Me irrito fácil com as pessoas daqui. Primeiro, que tô cansada de ouvir outros brasileiros repetirem para mim que o Brasil é ótimo para passar as férias. Sério, vou ser mau educada agora: engulam suas palavras. Eu gosto realmente do Brasil como país, não estou de boa largada na praia curtindo água de coco (adivinhem se eu não tive que consultar o pai dos burros para ver como é que se escreve coco – do coqueiro?) para dar um tempo da minha vida badalada na Europa. Vou para casa curtir minha família, meus amigos e todos os eventuais problemas que isso represente. É certo que não estou trabalhando, não estou estudando e não estou sendo cobrada de nenhuma responsabilidade. Mas todo o mundo ao meu redor está. Ou vocês acham que eu passo um mês no Brasil e enquanto isso todo mundo está de férias comigo? É certo que vou para uma cidade pequena, mas ninguém faz uma parada e é decretado ponto facultativo porque a Maria Helena chegou não. A vida continua, e eu vou acompanhando do jeito que dá aqueles que eu amo. Acho um saco gente que fica me tratando como se eu fosse alienada só porque eu moro no interior – tão bonitinha ela, tão ingênua… – porque eu tô feliz de ter ficado na roça, no Brasil – o pior país do mundo segundo os brasileiros. E antes que algum leitor fique achando que é indireta, eu explico: meus queridos leitores, eu não vos conheço, e vocês não me conhecem. Se alguém achar que eu sou uma alienada, está ok porque eu só estou escrevendo sobre uma parte de mim aqui.

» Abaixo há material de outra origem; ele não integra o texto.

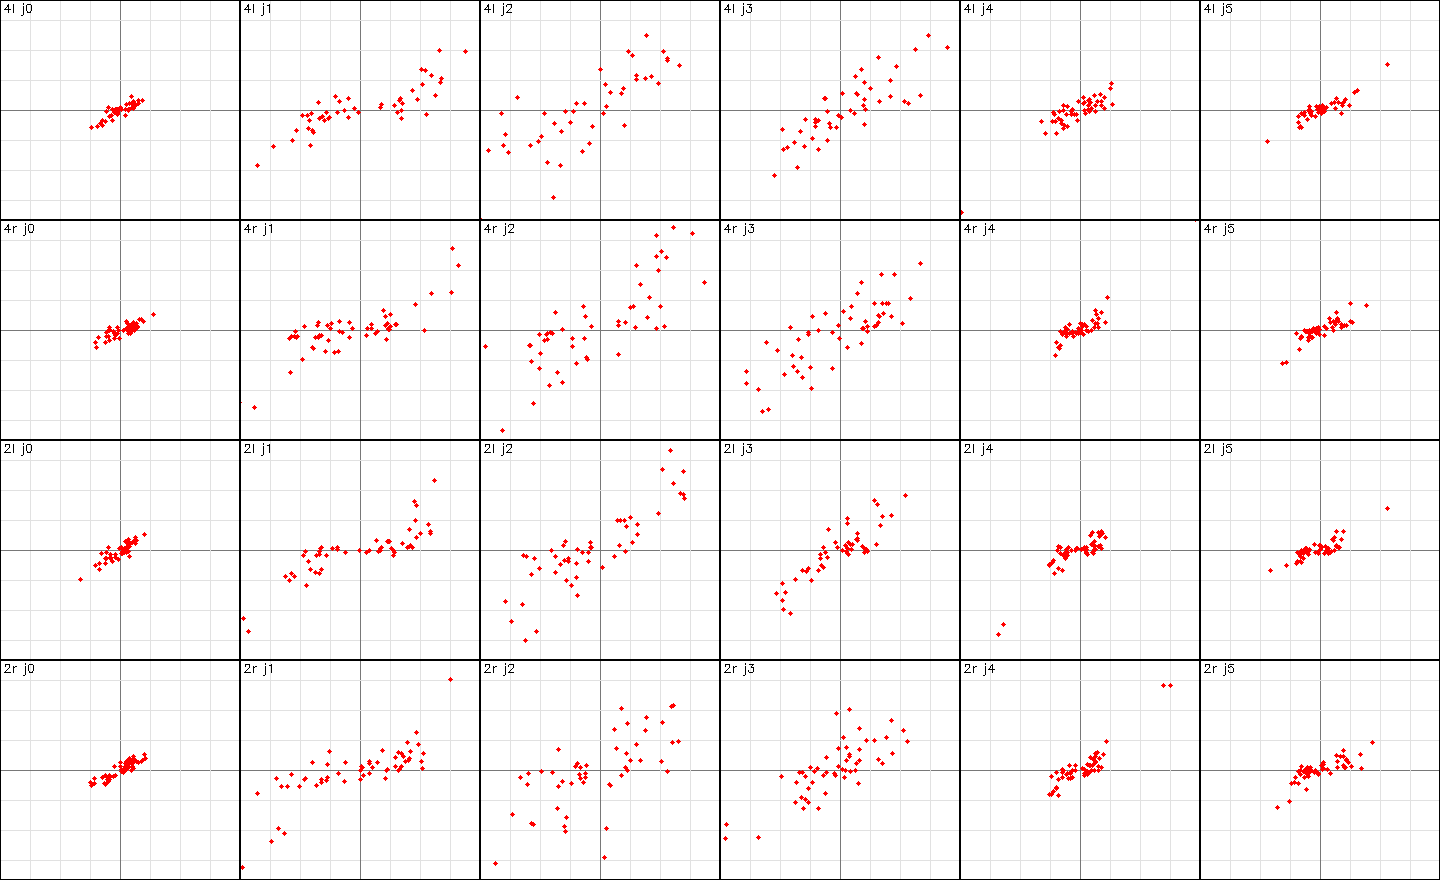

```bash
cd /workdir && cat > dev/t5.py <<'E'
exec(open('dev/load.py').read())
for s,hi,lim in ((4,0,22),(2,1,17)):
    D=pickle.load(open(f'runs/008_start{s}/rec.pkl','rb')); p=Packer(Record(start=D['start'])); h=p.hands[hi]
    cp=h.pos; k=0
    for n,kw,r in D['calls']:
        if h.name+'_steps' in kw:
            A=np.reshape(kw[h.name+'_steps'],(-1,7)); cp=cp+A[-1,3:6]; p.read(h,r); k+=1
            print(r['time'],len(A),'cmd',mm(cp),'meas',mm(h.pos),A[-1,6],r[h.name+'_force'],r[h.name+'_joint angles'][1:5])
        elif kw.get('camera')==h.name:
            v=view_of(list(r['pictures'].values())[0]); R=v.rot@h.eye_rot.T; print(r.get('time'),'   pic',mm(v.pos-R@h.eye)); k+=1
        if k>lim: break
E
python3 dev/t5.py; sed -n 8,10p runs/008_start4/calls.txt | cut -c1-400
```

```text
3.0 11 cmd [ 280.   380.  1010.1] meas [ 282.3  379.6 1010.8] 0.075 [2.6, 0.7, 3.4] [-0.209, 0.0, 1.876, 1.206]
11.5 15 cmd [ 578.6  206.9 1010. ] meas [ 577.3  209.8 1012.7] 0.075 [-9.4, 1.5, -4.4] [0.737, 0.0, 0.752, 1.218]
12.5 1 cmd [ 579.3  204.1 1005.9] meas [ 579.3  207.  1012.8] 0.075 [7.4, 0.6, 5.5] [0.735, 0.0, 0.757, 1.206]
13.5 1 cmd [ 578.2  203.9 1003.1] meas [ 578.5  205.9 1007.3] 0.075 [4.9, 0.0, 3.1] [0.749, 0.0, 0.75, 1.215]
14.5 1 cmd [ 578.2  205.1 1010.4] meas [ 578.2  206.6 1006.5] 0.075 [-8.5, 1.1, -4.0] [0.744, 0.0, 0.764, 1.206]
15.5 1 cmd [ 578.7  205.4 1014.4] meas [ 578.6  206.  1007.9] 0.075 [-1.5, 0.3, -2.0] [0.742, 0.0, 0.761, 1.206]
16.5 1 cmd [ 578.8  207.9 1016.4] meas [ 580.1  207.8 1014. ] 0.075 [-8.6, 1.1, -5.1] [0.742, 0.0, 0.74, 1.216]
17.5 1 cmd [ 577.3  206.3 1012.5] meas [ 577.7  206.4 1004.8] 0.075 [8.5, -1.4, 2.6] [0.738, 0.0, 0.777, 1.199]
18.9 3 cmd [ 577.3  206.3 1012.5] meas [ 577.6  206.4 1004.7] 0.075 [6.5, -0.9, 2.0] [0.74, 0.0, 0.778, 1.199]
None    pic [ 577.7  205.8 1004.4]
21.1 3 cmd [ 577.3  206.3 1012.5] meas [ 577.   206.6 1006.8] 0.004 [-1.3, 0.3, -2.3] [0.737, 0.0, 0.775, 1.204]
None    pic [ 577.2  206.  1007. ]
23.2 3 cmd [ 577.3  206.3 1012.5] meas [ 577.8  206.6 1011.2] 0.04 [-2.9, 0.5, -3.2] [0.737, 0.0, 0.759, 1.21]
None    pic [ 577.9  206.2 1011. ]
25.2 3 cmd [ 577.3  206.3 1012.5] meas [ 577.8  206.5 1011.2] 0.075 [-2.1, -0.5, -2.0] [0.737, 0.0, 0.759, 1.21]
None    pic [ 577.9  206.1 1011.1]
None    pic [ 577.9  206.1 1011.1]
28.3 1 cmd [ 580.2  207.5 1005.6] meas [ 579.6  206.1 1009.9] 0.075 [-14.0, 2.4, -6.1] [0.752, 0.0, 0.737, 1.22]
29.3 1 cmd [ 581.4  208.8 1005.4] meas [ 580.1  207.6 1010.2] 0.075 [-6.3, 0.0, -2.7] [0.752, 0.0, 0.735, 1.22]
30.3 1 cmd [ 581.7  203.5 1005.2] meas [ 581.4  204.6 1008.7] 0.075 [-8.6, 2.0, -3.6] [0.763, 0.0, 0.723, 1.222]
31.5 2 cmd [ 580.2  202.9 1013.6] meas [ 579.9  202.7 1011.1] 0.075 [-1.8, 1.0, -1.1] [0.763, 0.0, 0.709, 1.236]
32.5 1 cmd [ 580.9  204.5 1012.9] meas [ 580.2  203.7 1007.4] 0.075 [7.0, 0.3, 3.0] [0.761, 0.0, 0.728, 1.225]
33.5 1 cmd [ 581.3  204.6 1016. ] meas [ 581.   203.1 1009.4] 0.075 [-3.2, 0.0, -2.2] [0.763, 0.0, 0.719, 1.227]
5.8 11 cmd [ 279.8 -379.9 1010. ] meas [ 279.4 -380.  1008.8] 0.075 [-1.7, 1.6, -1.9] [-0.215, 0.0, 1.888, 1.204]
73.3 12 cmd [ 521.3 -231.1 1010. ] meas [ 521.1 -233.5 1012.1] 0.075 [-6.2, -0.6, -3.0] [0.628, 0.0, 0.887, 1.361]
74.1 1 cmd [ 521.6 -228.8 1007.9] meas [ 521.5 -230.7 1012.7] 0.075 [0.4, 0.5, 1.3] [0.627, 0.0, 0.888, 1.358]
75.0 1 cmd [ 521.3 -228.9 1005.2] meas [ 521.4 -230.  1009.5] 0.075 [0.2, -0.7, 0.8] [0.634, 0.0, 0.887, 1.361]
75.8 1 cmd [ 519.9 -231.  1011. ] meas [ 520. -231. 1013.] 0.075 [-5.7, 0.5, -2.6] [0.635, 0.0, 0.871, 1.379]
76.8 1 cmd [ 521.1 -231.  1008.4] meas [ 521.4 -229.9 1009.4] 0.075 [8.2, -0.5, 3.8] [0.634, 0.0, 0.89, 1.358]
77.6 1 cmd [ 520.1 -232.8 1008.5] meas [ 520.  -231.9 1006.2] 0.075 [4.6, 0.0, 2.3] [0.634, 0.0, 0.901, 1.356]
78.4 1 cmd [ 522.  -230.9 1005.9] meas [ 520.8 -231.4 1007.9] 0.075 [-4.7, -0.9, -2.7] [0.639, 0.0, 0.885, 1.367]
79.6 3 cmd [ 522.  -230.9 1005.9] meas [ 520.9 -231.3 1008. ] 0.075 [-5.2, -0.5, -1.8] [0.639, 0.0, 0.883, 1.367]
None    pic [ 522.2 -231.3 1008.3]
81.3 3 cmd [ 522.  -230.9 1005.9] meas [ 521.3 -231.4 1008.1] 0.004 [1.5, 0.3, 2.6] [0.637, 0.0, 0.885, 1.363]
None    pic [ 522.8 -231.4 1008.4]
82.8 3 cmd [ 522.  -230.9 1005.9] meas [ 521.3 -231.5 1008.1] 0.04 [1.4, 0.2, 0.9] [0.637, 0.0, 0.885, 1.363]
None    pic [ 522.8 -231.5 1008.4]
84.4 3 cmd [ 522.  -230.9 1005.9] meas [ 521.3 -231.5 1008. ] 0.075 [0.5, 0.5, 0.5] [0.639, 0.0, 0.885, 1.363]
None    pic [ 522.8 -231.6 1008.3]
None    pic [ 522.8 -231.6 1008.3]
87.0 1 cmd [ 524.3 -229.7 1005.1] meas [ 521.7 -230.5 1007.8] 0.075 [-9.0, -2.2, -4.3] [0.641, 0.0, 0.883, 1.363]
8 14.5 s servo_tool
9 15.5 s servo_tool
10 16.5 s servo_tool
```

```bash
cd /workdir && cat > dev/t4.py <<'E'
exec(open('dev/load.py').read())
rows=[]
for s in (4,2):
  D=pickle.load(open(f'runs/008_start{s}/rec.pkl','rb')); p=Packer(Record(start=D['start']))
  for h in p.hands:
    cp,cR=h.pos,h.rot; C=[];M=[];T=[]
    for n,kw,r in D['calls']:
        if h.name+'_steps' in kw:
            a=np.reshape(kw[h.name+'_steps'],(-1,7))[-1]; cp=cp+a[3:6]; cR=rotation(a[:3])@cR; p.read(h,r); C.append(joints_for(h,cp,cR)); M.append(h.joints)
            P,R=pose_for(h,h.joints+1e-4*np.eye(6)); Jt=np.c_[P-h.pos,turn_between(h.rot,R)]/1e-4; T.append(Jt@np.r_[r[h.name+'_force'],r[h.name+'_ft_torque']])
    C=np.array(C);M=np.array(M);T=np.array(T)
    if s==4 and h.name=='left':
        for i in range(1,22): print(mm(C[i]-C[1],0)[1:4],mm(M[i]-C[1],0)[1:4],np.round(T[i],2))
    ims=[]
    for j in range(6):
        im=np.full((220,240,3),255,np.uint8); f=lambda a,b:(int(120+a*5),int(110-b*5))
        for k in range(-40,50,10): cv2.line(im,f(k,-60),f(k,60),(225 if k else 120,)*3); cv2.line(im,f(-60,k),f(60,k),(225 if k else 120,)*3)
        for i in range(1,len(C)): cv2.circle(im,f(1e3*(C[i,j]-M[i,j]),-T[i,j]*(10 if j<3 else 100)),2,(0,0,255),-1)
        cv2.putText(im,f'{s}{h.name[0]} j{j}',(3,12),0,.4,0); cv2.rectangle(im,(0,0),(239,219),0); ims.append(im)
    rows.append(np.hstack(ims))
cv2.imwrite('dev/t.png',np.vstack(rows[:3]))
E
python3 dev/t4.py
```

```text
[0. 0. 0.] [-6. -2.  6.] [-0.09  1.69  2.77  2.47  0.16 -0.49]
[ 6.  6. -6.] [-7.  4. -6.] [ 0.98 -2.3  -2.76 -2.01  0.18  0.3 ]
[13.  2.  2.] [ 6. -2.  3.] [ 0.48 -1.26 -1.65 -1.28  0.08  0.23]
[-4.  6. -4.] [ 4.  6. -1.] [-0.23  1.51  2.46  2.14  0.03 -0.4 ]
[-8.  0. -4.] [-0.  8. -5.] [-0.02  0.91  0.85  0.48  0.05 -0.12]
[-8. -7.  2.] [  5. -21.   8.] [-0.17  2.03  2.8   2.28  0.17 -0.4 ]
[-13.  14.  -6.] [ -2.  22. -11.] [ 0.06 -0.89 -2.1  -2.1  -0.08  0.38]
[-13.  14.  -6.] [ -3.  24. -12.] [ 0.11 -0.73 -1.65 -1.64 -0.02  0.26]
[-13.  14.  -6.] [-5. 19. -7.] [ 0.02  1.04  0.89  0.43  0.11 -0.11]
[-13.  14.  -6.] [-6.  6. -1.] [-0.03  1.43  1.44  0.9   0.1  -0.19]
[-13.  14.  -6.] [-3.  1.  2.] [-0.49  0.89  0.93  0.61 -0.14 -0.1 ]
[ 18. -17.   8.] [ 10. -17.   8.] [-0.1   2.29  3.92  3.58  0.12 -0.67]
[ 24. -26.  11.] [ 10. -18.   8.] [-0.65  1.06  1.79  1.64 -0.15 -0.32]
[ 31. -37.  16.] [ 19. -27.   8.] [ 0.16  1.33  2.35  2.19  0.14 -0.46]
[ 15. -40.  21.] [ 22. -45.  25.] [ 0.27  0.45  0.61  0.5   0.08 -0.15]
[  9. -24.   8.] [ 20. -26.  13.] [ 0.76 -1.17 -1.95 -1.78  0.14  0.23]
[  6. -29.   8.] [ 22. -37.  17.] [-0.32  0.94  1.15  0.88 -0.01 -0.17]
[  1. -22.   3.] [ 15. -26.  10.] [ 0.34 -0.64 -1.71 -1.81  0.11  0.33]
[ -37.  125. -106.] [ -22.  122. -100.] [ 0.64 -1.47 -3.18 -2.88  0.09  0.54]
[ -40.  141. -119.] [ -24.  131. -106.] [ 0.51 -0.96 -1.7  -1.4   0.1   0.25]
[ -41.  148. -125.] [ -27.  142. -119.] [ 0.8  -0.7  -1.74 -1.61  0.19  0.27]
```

Falando nisso, eu acho que quero morar no Brasil se algum dia eu ficar grávida de novo. Em duas semanas já me tornei o barrigão invisível aos olhos do país super organizado e progressista Suécia. É verdade, eu sou uma pessoa carente que precisa muito de atenção, afirmação e bajulação 24 horas por dia. Meu marido tem que trabalhar então essa bajulação tem que vir de algum outro canto quando ele não está comigo e adivinhem? Meu estoque de “sinta-se o máximo por causa da gravidez” já está quase no fim. Sorte minha que conheço uma sueca louca por crianças (que amou estar grávida e que acha a experiência da maternidade a coisa mais sublime do mundo) e um par de brasileiras porretas que ficam me amaciando via whatsapp e facebook. Eu quero tanto falar sobre fraldas, parto e o carrinho que a gente comprou para o bebê. E a reforma que está quase pronta e aí finalmente vou poder montar o quarto. Mas é só eu adentrar esse assunto que a coisa já muda para a crise na Ucrânia, estupro coletivo de mulheres, o racismo, as eleições para o Parlamento Europeu. Quer saber? Eu também uma vontade enorme de gritar histericamente com essas pessoas. Eu estou grávida apenas por 9 meses. Eu quero compartilhar esse momento – que está sendo tão bacana para mim – falar dos meus medos, dos meus receios e das minhas escolhas. Mas não tem ninguém para escutar porque isso é secundário. O resto é mais importante.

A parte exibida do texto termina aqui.